Uh, I subscribe to an etymology of courtesy – if somebody calls himself a Preterist, and can define what he means by Preterism, then he’s a Preterist to me.
It would seem to me that the case between Agnosticism and Pragmatic Atheism (the “weak” variety – 'tain’t weak at all, just differently founded than Dogmatic [“strong”] Atheism) is quite simple. The Agnostic is convinced that, at least at our present state of knowledge, whether there is a god or gods is not a knowable question. The Pragmatic Atheist takes a more positivist approach: if you have no evidence, or inadequate evidence, to determine the existence of something, then the reasonable conclusion is that it does not, in fact, exist.
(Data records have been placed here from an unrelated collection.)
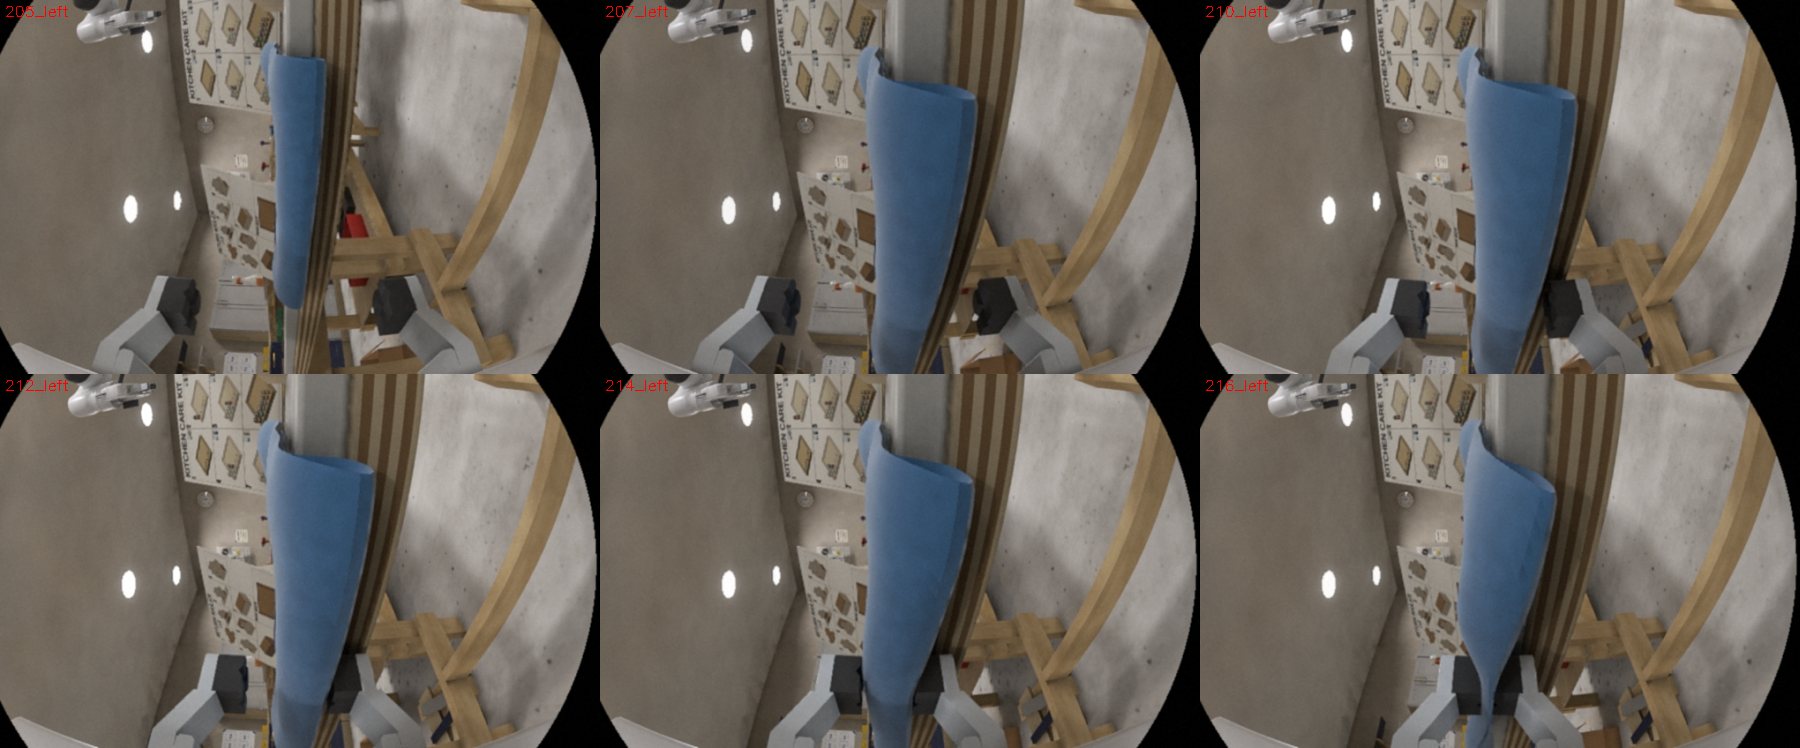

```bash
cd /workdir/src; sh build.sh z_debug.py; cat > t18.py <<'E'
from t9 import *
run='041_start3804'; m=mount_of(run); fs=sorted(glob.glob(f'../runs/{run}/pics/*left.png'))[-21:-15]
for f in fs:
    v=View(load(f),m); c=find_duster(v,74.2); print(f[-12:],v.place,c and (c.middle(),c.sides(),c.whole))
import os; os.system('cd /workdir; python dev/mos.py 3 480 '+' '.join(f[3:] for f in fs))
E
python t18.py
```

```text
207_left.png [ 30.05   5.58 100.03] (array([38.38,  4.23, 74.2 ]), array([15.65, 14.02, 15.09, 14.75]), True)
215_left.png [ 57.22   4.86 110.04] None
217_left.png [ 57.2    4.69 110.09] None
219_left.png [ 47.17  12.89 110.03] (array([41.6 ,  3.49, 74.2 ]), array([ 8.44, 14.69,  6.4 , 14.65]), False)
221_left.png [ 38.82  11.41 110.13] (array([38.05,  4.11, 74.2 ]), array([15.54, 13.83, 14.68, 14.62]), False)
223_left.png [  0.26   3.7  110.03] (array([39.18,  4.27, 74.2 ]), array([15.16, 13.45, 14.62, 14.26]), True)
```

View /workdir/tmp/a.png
There is inadequate evidence to convince most reasonable people of a race of small grey aliens inhabiting a planet around Zeta Reticuli who have mastered interstellar travel and in consequence abduct humans and perform numerous experiments on them. Reasonable conclusion is that whether such a planet exists, and if so whether it has a race of aliens meeting that description, no such aliens with the characteristics described exist.
The Pragmatic Atheist reviews the evidence regarding each proposed god and determines there is inadequate evidence to assume he or she exists. He or she therefore forms the presumption that such a deity does not exist.
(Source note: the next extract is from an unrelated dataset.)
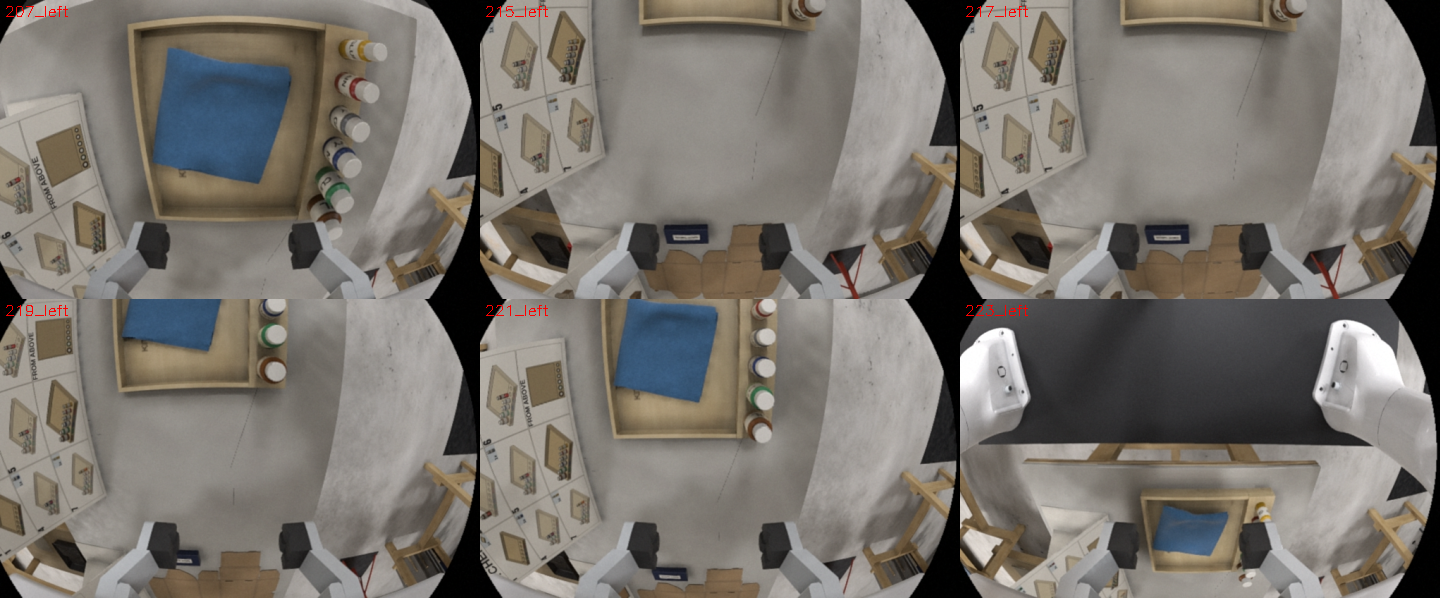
This is the classic use of presumption in a quasi-legal formulation: the thing I will take as true until and unless evidence demonstrates otherwise. If I were, for example, to show up at David B.'s doorstep, ask him to join me at the nearest funeral home, and raise the person there, subject of a previous autopsy as David knows, from the dead, and ascribe my abilities to something my God has equipped me to do, David, knowing my probity, would accept this as fair-to-middling-good evidence that I am indeed acting in a capacity for the God I’ve been telling him about the last two years. But until and unless I come up with adequate evidence to demonstrate that god’s existence to David, he will maintain that no such god has been proven to exist, and the reasonable assumption is that neither he nor the small gray aliens exist.
The question is not one of absolute certitude but of how a reasonable man deals with what he considers insufficient evidence. And while I have quite adequate evidence to prove God’s existence to my own satisfaction, I am quite willing to grant that that evidence, which is in nature either subjective or subject to strong critical interpretation, may be inadequate to prove God’s existence to my atheist friends.